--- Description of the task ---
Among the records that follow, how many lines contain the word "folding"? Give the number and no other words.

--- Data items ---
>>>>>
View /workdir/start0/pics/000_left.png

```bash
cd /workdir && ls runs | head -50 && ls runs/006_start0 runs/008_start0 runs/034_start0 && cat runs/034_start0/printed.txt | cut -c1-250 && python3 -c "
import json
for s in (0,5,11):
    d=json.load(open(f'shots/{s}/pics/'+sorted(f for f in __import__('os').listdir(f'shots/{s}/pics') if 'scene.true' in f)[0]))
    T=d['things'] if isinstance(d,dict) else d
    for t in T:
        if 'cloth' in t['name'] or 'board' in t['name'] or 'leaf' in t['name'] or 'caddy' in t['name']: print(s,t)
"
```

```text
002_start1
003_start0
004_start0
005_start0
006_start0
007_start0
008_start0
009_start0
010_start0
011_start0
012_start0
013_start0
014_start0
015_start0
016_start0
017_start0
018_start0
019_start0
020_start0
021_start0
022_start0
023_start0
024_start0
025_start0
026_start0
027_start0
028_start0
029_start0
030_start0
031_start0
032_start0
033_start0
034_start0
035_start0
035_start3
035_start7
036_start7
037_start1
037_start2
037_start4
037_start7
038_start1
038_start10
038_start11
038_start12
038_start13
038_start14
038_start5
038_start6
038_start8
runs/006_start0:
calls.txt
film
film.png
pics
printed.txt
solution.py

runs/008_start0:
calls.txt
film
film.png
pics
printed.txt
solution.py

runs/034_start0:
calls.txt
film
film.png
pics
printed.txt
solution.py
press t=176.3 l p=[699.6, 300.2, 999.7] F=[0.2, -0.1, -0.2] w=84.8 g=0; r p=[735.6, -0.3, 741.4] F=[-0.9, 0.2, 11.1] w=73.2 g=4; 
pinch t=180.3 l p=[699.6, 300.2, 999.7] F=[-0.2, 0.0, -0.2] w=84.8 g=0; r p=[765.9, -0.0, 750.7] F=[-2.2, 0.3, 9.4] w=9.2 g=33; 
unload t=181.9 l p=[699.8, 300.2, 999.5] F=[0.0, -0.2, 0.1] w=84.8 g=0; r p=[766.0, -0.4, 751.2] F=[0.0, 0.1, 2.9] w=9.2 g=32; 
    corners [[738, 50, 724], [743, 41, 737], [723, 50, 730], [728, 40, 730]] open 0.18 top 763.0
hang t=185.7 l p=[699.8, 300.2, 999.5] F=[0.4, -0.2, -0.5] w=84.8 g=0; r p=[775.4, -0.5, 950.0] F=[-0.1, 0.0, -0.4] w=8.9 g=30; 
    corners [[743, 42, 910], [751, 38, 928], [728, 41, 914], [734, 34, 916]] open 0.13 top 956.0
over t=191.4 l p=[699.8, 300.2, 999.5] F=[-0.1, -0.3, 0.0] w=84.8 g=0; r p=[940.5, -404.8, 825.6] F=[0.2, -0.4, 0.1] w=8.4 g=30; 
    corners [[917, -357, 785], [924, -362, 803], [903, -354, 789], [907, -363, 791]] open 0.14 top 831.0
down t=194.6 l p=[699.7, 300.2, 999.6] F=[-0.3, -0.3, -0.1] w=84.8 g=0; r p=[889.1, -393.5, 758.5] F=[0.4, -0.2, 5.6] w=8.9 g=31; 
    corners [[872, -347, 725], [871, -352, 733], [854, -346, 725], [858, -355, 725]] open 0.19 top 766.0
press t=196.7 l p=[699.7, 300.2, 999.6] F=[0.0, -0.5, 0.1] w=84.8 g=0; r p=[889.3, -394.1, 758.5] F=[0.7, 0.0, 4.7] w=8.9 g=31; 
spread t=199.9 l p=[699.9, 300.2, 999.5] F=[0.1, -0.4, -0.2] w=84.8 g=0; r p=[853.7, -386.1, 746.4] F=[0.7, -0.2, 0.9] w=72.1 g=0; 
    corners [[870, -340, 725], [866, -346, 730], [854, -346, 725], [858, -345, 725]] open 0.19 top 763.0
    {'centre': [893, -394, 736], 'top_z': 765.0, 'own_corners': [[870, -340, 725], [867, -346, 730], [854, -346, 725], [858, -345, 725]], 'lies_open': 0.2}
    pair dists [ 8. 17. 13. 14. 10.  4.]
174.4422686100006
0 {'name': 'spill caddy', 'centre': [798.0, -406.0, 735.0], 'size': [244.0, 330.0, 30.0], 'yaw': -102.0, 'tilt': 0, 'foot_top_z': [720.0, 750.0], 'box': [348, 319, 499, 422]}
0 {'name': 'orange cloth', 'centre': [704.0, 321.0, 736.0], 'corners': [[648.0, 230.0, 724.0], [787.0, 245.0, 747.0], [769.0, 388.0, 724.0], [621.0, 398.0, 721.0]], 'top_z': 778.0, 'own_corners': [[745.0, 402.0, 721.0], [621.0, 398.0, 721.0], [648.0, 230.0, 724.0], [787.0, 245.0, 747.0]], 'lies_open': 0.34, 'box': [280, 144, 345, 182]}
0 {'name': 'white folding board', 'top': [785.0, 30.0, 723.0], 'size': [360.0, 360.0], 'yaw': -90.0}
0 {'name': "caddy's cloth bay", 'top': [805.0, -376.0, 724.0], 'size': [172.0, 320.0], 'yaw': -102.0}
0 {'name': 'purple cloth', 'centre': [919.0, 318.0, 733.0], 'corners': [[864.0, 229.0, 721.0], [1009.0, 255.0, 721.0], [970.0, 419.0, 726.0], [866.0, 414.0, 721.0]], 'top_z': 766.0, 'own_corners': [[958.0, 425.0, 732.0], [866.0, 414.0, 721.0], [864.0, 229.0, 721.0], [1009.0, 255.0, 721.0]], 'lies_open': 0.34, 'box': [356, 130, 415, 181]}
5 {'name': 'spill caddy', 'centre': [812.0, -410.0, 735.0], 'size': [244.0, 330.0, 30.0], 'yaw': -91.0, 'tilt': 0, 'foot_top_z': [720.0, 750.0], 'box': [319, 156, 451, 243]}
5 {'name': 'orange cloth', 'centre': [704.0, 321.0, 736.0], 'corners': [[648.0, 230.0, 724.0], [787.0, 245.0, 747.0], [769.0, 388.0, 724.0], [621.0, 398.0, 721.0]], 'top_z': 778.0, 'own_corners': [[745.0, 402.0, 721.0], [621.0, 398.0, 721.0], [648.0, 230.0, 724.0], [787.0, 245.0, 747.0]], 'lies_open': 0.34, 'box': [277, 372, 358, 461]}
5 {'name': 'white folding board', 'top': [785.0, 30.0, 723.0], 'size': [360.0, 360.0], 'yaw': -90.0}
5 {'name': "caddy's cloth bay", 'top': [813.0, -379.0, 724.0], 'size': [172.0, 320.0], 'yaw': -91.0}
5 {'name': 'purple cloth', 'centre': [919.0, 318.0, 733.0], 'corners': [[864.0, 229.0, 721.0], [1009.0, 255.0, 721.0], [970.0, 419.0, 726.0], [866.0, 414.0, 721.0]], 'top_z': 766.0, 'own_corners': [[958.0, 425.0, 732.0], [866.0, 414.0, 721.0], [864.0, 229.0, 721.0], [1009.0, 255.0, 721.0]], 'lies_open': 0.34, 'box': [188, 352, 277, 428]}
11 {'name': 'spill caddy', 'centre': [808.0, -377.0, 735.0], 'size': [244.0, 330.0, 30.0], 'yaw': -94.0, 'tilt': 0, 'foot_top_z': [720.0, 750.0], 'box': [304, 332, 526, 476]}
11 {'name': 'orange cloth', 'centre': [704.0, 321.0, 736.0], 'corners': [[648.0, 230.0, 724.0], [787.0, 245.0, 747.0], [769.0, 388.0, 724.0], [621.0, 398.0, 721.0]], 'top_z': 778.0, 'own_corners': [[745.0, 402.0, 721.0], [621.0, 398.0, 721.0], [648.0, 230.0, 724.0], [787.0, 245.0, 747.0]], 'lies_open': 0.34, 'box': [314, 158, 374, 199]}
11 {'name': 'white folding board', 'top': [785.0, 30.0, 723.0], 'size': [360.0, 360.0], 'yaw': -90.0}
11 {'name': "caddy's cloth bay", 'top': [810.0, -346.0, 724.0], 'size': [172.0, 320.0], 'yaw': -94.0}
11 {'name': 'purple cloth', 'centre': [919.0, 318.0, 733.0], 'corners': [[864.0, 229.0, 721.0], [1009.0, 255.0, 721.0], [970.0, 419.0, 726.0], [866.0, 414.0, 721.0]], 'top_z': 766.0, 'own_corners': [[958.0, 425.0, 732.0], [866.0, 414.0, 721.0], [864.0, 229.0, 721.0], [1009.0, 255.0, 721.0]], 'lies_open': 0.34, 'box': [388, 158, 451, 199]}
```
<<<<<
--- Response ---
3